El pasado miércoles 14 de enero de 2026, dentro del ciclo de los Miércoles Teresianos, tuvo lugar en la Casa Natal de santa Teresa, en Ávila, la conferencia titulada «San Juan de la Cruz, Doctor de la Iglesia Universal», a cargo del P. L. Javier Fernández Frontela, ocd. El acto se celebró a las 19:00 horas en el salón de actos del convento de “La Santa».
Hoy, al ofrecer el vídeo de esta conferencia, lo hacemos con un sentimiento de gratitud. El P. L. Javier Fernández Frontela, fallecido solo diez días después de esta charla, que queda como uno de sus últimos servicios públicos de docencia histórica al Carmelo y a la Iglesia. Su exposición, rigurosa y documentada, deja constancia de una vida dedicada al estudio serio de la tradición carmelitana.
La presentación corrió a cargo del P. David Jiménez, quien recordó la trayectoria del P. Frontela como historiador y su vinculación previa con la ciudad de Ávila.
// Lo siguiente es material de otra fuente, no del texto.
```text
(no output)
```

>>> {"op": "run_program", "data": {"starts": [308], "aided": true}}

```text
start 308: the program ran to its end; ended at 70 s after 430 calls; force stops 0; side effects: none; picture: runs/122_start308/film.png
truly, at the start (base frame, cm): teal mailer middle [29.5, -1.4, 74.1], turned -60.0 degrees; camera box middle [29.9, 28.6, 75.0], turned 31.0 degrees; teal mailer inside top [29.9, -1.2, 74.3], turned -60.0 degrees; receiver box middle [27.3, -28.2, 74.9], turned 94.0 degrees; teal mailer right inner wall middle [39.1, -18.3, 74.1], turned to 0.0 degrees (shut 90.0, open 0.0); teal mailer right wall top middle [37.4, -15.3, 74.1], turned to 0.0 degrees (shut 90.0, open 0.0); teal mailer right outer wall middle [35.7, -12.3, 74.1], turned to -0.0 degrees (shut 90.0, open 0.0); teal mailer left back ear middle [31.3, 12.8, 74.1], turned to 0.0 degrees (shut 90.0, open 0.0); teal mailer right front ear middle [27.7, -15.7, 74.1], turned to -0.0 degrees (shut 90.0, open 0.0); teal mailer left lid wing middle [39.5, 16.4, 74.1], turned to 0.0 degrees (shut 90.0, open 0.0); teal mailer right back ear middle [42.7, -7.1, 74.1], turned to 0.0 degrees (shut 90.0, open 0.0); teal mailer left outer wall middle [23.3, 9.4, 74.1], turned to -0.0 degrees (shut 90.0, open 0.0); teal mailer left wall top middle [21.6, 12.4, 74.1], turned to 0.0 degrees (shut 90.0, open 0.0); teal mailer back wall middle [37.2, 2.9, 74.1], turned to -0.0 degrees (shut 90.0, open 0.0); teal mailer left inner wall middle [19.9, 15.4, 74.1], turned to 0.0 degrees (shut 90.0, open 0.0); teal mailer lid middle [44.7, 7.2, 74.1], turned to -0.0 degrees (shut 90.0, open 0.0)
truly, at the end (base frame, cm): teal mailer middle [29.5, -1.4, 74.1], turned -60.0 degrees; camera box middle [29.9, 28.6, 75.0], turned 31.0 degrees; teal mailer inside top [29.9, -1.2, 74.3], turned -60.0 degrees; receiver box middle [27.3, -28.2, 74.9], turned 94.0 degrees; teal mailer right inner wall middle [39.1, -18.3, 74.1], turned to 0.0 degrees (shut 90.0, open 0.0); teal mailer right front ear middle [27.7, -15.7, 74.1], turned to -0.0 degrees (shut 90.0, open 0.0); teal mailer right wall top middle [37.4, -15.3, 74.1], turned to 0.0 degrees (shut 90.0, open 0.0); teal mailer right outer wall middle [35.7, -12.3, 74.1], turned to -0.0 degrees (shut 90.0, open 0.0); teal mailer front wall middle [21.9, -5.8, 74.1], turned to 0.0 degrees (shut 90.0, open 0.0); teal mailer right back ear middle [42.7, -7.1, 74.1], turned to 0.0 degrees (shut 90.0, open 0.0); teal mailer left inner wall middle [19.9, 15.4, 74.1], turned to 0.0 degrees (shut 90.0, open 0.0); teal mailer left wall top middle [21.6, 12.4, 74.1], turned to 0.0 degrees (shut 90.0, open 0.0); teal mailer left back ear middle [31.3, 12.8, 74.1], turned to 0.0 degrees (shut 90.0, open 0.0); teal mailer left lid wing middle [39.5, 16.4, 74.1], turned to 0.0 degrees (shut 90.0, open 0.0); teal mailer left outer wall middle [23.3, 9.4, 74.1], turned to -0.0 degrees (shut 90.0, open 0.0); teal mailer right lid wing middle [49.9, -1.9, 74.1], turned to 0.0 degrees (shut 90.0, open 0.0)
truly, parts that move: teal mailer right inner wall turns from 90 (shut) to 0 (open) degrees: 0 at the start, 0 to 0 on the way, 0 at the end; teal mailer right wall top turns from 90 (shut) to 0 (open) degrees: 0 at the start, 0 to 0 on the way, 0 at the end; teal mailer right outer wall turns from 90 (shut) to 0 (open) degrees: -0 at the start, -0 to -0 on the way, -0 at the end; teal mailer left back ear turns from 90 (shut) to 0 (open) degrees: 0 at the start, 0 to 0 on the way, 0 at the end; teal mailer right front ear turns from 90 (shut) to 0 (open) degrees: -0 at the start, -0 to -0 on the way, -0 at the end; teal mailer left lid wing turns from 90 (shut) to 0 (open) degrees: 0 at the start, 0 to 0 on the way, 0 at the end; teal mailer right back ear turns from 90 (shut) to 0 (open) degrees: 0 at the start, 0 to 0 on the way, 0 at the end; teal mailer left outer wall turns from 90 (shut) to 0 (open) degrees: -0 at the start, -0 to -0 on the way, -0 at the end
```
Se subrayó asimismo que parte del contenido de la conferencia había sido ya publicado —o lo sería— en la Revista Teresa de Jesús, lo que permitía una lectura más reposada de un tema que, por su amplitud, no podía agotarse en una sola sesión.
La conferencia se planteó desde el inicio como un recorrido histórico: no una exposición espiritual del pensamiento sanjuanista, sino una explicación documentada de cómo se llegó al doctorado eclesial de san Juan de la Cruz, proclamado oficialmente en 1926. El ponente insistió en que un doctorado en la Iglesia no es un gesto inmediato ni devocional, sino el resultado de un proceso largo, complejo y condicionado por factores culturales, eclesiales y doctrinales.
El P. Frontela comenzó situando la recepción de san Juan de la Cruz durante siglos casi exclusivamente en ámbitos religiosos. Frailes, monjas y teólogos lo leyeron como maestro espiritual, pero su obra permaneció durante mucho tiempo al margen de la historia literaria española. Este panorama empezó a cambiar en el siglo XIX, cuando, a raíz de la desamortización y la exclaustración, san Juan “sale de los conventos” y comienza a ser leído en ambientes laicos.
En este proceso de recuperación, el conferenciante destacó tres hitos fundamentales:
– la inclusión de san Juan de la Cruz en la Biblioteca de Autores Españoles en 1854, editada por Francisco Pi y Margall, quien lo reconoció explícitamente como prosista y poeta de primer orden;
– el discurso de ingreso de Marcelino Menéndez Pelayo en la Real Academia Española (1881), donde calificó su poesía como una realidad que infunde “religioso terror”;
– y el certamen literario nacional convocado con motivo del tercer centenario de su muerte.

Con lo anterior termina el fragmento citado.